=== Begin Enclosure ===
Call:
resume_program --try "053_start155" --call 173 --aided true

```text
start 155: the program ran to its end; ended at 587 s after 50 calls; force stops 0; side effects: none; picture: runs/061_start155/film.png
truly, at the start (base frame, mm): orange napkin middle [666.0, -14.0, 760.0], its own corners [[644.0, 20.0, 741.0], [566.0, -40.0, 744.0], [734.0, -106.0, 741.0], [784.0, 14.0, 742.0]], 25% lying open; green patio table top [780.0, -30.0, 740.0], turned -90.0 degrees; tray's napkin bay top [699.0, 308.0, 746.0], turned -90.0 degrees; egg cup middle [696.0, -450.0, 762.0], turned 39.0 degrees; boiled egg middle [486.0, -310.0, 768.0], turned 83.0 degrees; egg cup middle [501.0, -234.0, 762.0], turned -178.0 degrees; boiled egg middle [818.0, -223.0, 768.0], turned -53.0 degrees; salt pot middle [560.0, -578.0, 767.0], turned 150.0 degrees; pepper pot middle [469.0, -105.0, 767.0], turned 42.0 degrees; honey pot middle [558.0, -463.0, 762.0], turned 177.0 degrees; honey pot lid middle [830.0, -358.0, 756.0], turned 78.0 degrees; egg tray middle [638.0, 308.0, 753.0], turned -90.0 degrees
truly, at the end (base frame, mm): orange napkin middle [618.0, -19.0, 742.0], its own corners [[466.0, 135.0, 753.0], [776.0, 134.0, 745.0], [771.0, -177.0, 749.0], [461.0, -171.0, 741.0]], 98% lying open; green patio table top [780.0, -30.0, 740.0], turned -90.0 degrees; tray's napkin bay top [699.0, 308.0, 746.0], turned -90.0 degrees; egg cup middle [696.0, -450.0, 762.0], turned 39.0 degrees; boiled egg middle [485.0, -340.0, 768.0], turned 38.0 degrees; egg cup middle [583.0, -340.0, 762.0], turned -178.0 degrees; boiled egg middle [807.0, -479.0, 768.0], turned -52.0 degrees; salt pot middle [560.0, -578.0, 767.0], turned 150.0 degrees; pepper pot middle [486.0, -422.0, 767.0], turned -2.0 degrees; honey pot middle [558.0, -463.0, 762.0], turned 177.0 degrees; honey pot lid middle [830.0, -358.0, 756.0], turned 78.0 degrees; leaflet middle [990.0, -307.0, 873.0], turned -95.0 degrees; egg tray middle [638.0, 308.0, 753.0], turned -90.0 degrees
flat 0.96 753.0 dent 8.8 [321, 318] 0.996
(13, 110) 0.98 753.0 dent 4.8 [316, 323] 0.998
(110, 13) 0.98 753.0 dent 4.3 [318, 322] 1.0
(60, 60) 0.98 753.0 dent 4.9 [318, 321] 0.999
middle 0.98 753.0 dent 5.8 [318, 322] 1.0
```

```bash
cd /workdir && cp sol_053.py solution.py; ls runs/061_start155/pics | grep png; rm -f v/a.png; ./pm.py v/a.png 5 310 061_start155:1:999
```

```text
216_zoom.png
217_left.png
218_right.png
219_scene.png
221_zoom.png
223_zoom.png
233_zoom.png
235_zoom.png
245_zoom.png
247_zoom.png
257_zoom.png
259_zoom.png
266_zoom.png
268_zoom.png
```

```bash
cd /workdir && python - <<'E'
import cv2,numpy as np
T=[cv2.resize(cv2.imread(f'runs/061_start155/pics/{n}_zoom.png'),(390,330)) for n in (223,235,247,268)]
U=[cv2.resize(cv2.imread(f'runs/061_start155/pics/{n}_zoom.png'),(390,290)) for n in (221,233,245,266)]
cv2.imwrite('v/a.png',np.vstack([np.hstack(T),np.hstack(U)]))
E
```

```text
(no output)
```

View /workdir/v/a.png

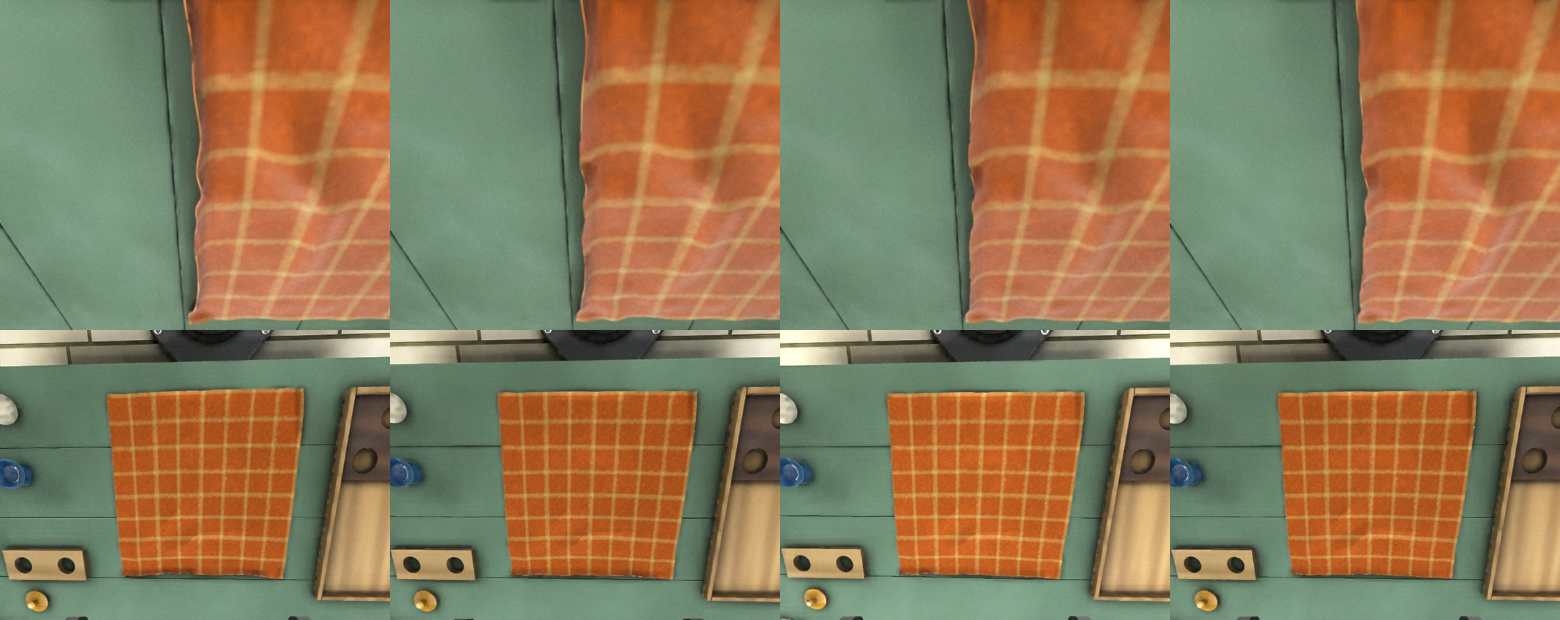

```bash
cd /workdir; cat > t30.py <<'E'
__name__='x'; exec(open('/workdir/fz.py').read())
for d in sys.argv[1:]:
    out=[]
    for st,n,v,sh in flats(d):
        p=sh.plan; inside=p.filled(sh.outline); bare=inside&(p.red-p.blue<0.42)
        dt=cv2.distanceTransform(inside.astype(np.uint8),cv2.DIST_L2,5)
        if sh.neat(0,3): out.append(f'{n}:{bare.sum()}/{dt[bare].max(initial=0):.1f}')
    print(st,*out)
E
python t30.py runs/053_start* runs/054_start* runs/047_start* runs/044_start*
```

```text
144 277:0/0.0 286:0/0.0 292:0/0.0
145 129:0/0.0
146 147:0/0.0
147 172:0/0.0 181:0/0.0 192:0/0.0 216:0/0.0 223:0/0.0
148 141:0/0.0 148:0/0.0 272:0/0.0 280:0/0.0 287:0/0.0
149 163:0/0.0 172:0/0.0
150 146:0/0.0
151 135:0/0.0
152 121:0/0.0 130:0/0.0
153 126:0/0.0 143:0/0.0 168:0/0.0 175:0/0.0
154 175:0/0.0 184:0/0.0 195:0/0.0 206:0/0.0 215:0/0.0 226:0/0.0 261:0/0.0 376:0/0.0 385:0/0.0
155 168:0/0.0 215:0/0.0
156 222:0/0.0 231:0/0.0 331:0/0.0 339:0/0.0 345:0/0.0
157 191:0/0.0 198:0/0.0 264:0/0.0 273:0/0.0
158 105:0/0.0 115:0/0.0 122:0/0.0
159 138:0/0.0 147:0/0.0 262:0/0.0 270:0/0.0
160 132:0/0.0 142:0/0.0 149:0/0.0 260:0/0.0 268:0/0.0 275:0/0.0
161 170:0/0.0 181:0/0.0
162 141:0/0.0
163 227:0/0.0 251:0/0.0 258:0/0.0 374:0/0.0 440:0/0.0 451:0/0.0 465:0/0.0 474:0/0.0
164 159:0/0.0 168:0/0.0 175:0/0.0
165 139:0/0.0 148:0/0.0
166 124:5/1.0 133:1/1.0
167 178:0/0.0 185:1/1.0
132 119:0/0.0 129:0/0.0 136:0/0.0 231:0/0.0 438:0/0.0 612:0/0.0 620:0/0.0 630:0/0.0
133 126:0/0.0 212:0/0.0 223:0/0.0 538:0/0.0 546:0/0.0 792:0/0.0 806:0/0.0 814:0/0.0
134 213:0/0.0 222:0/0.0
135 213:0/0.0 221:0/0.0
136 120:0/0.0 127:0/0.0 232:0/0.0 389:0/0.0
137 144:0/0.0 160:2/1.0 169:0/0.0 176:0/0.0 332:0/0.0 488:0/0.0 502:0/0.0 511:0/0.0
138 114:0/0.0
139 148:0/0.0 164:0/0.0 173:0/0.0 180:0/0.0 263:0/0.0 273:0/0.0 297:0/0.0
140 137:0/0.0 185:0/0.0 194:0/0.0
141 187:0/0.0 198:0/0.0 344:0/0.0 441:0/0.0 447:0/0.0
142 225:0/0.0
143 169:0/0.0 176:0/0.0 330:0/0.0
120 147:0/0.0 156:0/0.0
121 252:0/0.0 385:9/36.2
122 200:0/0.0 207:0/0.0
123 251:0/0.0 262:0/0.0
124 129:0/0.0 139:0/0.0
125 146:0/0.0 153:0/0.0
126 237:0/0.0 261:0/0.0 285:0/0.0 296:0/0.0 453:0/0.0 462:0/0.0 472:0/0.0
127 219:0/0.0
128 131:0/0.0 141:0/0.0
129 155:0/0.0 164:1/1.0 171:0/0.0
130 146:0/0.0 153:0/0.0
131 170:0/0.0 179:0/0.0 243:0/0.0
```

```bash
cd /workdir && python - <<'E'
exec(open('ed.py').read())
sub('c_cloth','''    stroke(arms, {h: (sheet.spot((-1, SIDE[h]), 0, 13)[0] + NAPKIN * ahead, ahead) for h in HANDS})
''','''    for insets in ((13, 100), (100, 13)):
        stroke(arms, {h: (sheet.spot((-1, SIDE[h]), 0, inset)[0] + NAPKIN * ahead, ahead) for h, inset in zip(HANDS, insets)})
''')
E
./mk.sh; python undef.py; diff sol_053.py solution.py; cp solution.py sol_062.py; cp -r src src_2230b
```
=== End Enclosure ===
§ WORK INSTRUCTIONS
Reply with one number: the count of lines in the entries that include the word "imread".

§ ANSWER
2